Buzz Spector: Drawings Old & New

Opening: Friday, Sep 9, 2022 4 – 7 pm
Friday, Sep 9 – Oct 15, 2022

325 W. Huron
Chicago, IL 60654

Buzz Spector is well-known for the art he has made with—and out of—books, and the range of his explorations into the connections among reading, memory, and history. So much of the appreciation of Spector’s work focuses on his use of print books that it is easy to forget that his artistic beginnings come from drawing. Even his signature gesture of tearing pages originates a full ten years before Spector first tore pages out of a printed book and called what was left sculpture. Spector used templates of torn paper in making his early drawings, and to the present moment identifies the torn papers in his art as a kind of edge-making in common with drawing.

This selection of old and new drawings includes work from the earliest years of Spector’s career, the square format graphite works, often including embellishments of colored pencil, that are usually connected to Spector’s association with Minimalist and Conceptual practices. Here another influence can be seen, that of Chicago Imagism. Spector was born and raised in Chicago and was acquainted with several of Imagism’s key figures in the 1970s, before he set aside figurative references (and title punning) to pursue his own artistic course.
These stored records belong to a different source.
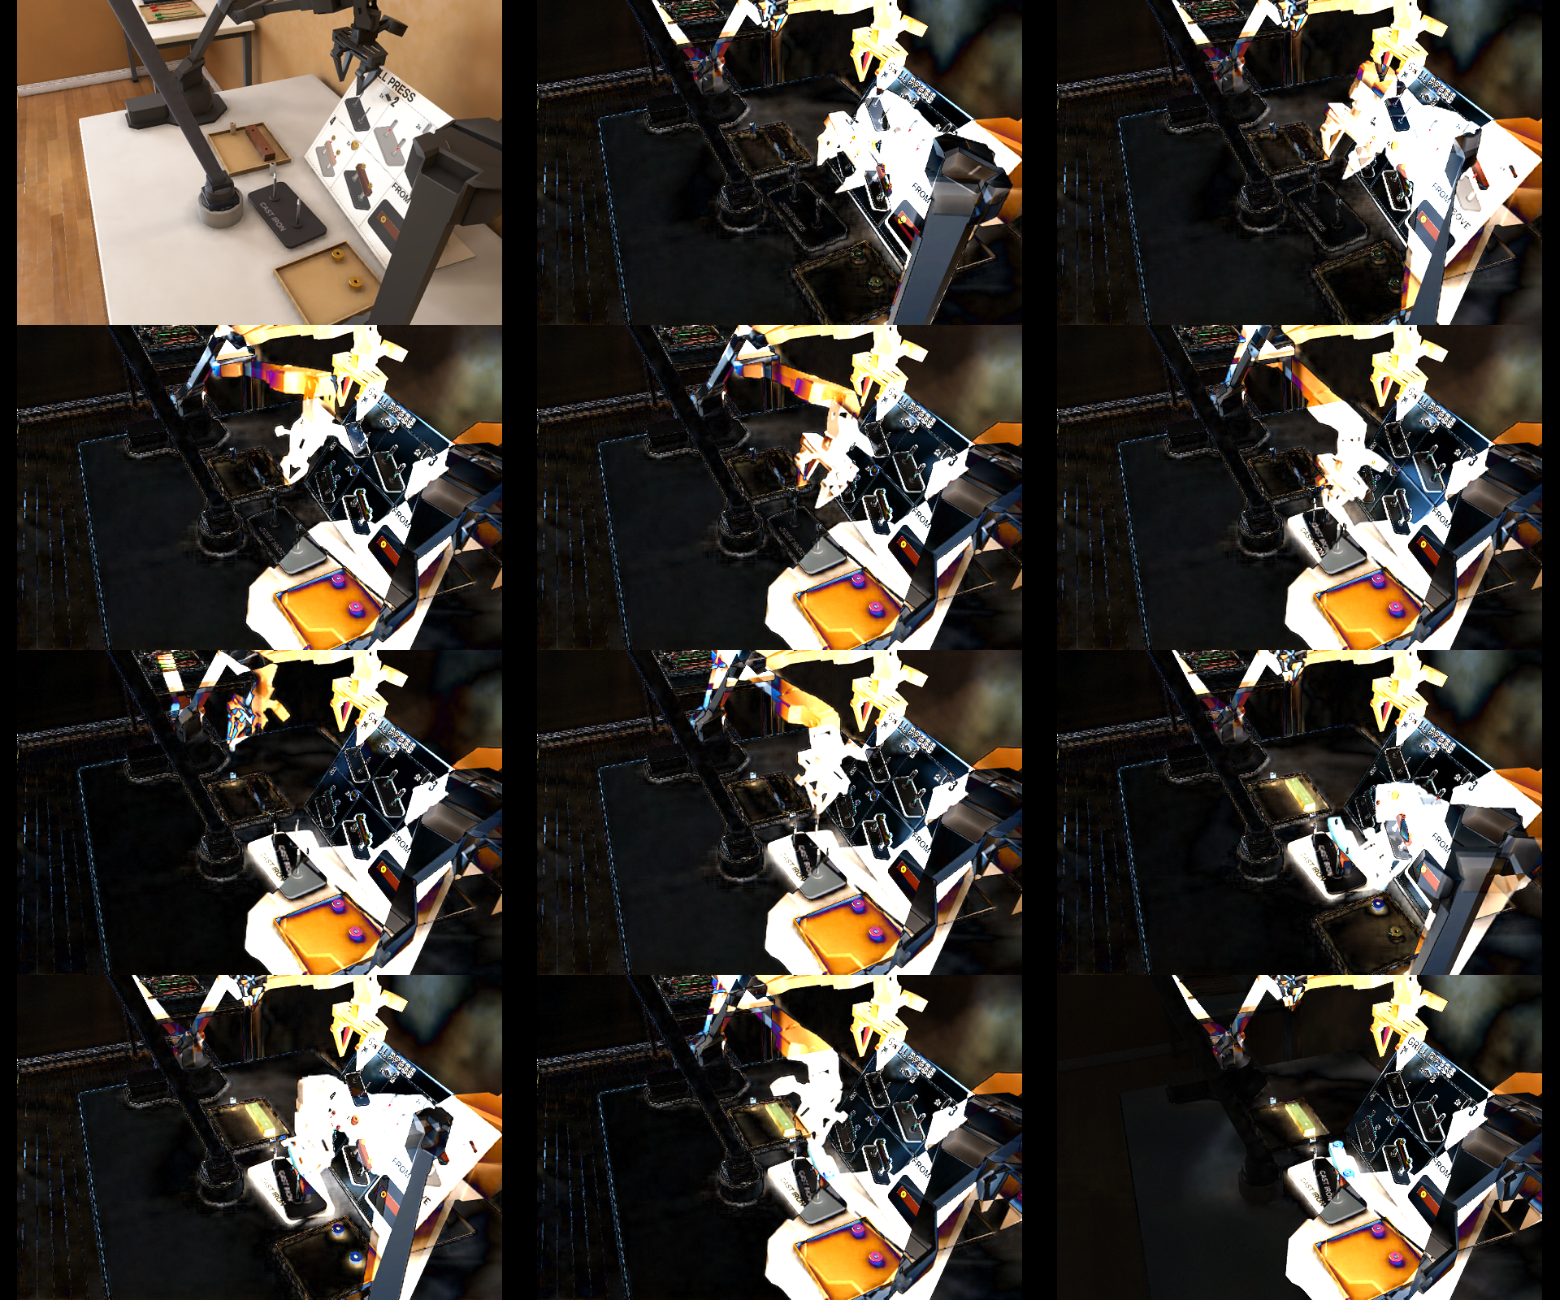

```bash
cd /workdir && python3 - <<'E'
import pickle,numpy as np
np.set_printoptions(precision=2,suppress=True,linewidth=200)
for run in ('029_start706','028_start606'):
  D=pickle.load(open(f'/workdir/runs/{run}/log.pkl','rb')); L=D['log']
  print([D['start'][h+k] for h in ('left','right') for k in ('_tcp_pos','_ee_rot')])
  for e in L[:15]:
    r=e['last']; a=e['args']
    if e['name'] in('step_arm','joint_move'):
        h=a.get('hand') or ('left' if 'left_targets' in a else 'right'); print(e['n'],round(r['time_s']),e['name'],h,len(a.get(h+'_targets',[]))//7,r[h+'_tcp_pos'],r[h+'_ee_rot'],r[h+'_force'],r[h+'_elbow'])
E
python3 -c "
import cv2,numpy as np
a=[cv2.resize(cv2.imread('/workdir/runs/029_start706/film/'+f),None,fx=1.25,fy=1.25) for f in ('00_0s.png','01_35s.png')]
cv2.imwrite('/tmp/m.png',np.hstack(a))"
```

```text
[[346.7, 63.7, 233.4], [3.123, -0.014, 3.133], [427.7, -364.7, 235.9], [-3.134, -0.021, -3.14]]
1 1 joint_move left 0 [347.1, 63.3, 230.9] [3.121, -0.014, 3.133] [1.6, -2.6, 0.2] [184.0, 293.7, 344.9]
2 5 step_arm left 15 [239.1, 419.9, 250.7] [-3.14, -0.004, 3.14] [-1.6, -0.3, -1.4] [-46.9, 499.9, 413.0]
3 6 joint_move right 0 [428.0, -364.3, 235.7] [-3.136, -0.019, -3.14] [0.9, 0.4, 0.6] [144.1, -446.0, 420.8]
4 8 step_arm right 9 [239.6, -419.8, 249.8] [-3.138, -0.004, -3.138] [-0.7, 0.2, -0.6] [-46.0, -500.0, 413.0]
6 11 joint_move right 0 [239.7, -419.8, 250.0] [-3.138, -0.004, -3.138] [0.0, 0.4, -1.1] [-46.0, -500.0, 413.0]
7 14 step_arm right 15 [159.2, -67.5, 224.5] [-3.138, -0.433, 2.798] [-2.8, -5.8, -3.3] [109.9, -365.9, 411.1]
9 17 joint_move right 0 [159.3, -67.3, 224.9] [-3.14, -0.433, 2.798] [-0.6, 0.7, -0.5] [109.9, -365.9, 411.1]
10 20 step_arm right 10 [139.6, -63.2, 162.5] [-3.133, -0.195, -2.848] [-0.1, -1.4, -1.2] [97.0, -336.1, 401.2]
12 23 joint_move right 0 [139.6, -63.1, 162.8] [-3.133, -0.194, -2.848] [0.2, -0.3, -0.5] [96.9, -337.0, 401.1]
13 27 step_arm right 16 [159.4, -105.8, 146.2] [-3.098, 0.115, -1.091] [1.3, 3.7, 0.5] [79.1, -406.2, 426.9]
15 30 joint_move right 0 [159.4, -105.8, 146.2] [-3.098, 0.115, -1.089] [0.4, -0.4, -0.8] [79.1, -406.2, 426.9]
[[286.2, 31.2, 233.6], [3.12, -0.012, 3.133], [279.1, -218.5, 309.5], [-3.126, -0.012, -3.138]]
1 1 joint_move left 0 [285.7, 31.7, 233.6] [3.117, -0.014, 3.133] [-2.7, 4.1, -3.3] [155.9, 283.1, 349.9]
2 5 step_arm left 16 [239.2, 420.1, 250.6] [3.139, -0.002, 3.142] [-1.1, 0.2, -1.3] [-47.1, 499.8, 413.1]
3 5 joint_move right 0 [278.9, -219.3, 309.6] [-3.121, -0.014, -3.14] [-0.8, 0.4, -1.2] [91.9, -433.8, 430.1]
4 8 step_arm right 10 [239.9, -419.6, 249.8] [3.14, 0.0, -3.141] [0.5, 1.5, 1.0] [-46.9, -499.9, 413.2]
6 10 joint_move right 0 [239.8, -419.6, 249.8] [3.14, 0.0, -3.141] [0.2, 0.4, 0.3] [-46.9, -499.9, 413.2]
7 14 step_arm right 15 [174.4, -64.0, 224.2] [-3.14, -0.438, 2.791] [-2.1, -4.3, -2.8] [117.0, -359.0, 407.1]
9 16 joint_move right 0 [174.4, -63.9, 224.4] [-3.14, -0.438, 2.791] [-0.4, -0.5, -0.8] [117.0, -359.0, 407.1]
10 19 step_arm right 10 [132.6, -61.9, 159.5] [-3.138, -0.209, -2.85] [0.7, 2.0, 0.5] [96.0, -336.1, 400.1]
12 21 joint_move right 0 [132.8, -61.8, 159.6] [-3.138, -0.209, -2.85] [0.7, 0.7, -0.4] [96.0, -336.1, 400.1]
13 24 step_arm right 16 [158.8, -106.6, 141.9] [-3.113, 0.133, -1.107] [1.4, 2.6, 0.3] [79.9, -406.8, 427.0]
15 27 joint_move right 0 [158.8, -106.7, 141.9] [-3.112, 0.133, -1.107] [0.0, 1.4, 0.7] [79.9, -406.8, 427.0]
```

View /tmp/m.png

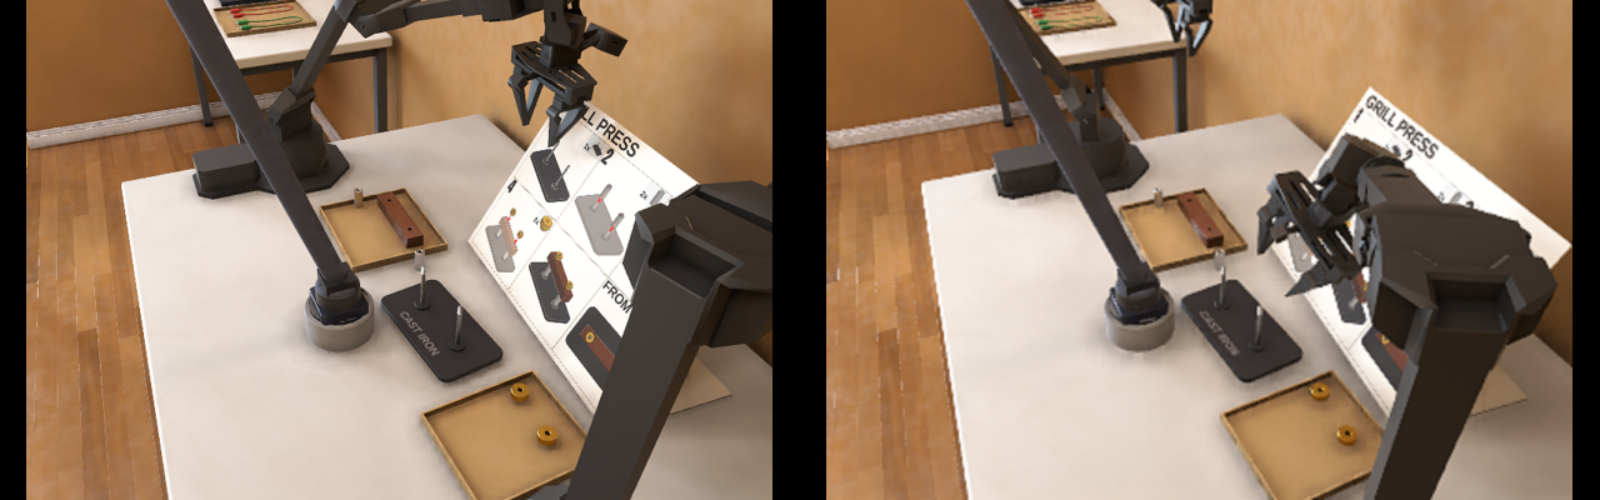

The most recent drawings in this exhibit are derived from the U.S. flag. These studies of Stripes and Stars culminates in Spector’s Torn Flag 1, a drawing of the flag which he completed and then tore in half. Is this tearing meant to be understood as violent? It’s worth noting that the space between the torn halves of this artwork expand its overall width to that of the conventional proportions of a flag. Spector offers us something other than a damaged flag itself since what he has torn is a drawing, not a banner.